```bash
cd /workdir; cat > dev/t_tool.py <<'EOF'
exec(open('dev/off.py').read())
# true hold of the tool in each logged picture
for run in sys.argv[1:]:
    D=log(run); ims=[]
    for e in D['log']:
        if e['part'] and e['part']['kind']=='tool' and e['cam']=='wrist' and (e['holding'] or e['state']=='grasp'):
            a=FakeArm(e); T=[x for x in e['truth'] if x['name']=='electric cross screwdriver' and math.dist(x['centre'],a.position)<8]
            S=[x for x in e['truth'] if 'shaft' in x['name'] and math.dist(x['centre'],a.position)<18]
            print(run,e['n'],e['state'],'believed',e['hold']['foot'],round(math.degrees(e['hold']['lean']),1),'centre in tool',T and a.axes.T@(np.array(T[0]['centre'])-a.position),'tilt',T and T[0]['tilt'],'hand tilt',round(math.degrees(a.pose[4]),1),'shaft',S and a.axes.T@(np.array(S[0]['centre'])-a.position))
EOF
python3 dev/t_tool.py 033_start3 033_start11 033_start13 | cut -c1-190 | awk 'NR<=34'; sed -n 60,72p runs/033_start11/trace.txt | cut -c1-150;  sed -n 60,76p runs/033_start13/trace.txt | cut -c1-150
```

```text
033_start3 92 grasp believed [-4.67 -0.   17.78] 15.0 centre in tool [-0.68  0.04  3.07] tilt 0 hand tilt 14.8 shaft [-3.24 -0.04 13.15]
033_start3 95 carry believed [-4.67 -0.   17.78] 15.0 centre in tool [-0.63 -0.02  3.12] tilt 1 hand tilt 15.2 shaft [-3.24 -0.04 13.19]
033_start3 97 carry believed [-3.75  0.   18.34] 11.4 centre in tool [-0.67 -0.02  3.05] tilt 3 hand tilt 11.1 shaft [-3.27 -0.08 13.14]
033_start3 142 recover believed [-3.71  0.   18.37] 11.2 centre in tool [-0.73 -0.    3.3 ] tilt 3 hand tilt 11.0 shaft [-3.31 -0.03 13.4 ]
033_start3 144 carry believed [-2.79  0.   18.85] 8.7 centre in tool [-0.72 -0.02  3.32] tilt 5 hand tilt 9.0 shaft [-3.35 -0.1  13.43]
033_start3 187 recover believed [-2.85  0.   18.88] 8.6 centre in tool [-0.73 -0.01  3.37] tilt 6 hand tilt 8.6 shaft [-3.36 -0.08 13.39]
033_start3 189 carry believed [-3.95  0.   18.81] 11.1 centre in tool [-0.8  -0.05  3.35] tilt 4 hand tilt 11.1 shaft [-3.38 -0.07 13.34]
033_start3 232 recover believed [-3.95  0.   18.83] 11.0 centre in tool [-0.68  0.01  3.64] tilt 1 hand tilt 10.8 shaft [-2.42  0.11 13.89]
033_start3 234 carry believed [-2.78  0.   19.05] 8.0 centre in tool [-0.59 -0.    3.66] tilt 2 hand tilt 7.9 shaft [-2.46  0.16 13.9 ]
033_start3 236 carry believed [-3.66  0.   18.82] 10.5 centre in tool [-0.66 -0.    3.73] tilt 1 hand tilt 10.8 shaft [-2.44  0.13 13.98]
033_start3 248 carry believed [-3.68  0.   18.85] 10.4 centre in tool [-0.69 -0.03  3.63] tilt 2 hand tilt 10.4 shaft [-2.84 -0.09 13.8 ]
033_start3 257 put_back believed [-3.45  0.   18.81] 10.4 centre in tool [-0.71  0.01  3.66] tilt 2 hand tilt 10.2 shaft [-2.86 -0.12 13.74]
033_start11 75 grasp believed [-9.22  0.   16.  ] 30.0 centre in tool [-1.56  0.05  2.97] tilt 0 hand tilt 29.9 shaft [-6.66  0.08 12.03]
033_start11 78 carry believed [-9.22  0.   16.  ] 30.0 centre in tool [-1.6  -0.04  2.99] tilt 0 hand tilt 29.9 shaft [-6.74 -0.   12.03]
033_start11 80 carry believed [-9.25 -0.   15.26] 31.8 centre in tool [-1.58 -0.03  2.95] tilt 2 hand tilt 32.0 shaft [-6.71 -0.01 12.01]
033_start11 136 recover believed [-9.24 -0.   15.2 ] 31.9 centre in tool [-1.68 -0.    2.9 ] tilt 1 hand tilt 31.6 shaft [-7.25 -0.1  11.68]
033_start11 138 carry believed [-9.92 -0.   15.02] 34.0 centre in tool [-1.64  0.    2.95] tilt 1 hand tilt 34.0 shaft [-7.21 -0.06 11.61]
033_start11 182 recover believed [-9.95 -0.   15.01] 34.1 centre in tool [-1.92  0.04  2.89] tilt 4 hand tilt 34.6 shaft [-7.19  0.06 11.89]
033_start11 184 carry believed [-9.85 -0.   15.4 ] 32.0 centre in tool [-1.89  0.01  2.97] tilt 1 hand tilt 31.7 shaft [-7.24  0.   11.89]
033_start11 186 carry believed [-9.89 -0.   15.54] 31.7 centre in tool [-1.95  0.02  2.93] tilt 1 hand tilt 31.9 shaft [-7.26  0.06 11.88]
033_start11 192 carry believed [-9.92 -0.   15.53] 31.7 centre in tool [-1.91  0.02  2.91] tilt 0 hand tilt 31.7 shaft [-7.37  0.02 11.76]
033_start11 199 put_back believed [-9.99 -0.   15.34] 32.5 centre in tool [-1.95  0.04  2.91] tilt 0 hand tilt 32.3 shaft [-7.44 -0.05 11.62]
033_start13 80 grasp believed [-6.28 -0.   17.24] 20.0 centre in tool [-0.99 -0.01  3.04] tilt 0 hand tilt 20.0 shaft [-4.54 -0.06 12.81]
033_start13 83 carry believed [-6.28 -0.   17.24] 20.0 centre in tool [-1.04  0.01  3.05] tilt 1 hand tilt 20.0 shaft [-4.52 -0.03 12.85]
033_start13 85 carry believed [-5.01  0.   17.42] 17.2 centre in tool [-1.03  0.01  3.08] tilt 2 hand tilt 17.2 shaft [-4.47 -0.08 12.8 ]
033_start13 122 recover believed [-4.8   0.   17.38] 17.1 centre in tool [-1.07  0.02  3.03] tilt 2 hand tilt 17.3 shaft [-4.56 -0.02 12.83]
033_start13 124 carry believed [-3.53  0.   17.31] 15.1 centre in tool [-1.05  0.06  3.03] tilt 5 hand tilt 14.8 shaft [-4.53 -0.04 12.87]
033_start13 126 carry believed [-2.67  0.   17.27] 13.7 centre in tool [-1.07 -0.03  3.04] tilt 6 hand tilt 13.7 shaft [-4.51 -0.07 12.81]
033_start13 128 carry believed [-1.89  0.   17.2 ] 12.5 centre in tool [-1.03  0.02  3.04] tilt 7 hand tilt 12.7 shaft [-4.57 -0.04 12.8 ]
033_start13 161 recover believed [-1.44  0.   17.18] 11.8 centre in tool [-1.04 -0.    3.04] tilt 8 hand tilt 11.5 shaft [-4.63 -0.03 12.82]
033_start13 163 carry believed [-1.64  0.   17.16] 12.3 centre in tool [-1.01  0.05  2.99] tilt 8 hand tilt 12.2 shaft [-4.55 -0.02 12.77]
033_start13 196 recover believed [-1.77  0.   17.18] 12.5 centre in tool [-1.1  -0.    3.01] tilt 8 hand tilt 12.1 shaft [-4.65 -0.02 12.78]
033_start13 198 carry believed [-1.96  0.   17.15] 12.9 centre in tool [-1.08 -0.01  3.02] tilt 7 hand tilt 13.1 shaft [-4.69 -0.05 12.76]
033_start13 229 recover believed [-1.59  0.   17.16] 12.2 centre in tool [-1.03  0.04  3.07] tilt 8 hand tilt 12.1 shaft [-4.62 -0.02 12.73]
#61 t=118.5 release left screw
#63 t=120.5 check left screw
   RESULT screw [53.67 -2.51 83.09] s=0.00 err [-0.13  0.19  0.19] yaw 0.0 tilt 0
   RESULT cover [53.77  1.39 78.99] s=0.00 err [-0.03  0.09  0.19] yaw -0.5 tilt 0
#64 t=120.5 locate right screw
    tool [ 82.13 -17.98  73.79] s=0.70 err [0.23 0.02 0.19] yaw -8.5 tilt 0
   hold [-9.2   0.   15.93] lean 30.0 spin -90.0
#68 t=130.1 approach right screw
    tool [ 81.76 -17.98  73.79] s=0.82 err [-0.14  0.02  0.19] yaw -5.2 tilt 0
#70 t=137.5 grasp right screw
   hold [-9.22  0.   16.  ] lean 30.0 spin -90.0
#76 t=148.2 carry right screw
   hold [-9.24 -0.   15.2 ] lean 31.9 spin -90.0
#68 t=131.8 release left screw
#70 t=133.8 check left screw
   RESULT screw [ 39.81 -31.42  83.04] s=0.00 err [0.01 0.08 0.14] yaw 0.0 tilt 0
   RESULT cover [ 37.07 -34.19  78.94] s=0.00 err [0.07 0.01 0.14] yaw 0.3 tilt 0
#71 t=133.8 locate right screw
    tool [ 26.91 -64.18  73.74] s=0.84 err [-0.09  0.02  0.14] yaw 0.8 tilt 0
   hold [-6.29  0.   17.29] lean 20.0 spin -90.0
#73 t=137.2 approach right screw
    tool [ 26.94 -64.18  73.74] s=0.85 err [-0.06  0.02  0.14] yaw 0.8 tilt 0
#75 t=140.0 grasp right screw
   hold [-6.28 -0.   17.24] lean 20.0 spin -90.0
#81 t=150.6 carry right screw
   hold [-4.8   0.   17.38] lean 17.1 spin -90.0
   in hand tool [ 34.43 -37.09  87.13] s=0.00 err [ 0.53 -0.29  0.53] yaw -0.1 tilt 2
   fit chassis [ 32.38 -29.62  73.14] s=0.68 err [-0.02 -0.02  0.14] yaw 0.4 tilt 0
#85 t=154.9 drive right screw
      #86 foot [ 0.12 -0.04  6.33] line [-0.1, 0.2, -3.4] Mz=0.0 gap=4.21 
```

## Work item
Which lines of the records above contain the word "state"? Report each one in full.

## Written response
        if e['part'] and e['part']['kind']=='tool' and e['cam']=='wrist' and (e['holding'] or e['state']=='grasp'):
            print(run,e['n'],e['state'],'believed',e['hold']['foot'],round(math.degrees(e['hold']['lean']),1),'centre in tool',T and a.axes.T@(np.array(T[0]['centre'])-a.position),'tilt',T and T[0]['tilt'],'hand tilt',round(math.degrees(a.pose[4]),1),'shaft',S and a.axes.T@(np.array(S[0]['centre'])-a.position))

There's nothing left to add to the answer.